Fresh garlic purée as a nasal spray. Totally cured me for several hours. None of the oral antibiotics have come close. [ But months of Flonase and then months of Nasacort just prior hadn’t done anything, so I know the effect was chemical rather than mechanical. ]
Am I going to try that again given, you know, agar delivery direct to CNS?
Maybe. I’m getting desperate.
How remove clonal persister staph biofilm from nasopharynx before sepsis? I need to physically get the biofilm out, and then either find some way to kill the persisters [ there are a few experimental chemicals that do this in vitro ], or stamp out the living drainage so rapidly that the persisters fail to repopulate.

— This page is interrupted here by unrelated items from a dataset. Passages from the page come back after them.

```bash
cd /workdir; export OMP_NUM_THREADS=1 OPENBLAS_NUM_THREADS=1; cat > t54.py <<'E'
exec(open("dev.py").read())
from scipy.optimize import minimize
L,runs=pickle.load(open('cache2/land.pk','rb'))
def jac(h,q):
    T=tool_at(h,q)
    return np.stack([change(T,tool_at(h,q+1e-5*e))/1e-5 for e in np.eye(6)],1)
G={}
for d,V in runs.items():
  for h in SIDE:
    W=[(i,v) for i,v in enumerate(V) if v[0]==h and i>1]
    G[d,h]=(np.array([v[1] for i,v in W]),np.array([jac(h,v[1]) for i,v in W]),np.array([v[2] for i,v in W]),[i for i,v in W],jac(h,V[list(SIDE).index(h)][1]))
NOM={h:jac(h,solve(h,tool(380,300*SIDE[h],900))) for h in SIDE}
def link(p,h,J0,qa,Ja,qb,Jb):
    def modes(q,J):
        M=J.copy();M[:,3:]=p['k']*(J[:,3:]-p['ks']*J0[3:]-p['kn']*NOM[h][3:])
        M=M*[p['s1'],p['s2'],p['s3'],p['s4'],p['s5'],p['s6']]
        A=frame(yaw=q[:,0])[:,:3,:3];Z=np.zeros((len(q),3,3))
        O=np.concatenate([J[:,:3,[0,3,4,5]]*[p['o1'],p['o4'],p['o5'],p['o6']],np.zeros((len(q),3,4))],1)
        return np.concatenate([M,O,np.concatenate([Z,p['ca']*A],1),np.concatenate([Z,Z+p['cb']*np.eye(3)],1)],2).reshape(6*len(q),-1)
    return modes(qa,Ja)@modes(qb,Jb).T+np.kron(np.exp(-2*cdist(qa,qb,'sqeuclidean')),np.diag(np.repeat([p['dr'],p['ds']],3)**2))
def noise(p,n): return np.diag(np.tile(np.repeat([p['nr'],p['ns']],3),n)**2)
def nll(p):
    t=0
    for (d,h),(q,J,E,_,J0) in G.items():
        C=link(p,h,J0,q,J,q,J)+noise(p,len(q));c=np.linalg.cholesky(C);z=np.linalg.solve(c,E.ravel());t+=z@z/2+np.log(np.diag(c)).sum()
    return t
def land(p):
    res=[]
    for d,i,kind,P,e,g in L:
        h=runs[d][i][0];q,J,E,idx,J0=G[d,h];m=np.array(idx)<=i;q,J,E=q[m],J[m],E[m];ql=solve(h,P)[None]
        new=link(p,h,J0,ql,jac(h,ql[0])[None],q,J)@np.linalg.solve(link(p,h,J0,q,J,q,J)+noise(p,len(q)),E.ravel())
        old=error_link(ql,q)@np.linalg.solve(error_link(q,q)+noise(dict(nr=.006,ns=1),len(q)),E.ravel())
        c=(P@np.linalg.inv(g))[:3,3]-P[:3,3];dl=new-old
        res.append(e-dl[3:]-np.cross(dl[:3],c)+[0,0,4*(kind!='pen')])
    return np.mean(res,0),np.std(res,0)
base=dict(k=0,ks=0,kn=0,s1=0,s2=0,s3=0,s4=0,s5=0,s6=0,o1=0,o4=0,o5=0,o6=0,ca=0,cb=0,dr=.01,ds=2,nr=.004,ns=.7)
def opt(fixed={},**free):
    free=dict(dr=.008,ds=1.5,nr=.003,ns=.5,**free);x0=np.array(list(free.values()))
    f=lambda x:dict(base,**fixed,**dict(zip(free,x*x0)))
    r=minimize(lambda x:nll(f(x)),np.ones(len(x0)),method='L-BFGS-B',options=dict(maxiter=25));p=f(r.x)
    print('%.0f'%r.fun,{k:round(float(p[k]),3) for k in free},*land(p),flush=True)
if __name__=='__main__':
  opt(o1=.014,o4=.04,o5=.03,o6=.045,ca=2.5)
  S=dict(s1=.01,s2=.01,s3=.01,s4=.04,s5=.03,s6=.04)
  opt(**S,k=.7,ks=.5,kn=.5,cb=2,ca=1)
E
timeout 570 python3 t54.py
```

Self-EAT? Some antibiotic nasal spray I’ve never heard of? Throat spray? How high should I prioritize trying nasal hypochlorous [ as getting it will be a nontrivial effort for me and most studies don’t find an advantage over saline ]? Self-myringotomy [ risk of CNS infection is way too high, right? ]? Is there something I don’t know about rifampin & co. that means I should expect them not to be as useless as every other oral antibiotic against the nasopharyngeal fortress?
Have you considered medical tourism to Japan to visit an ENT clinic that performs EAT?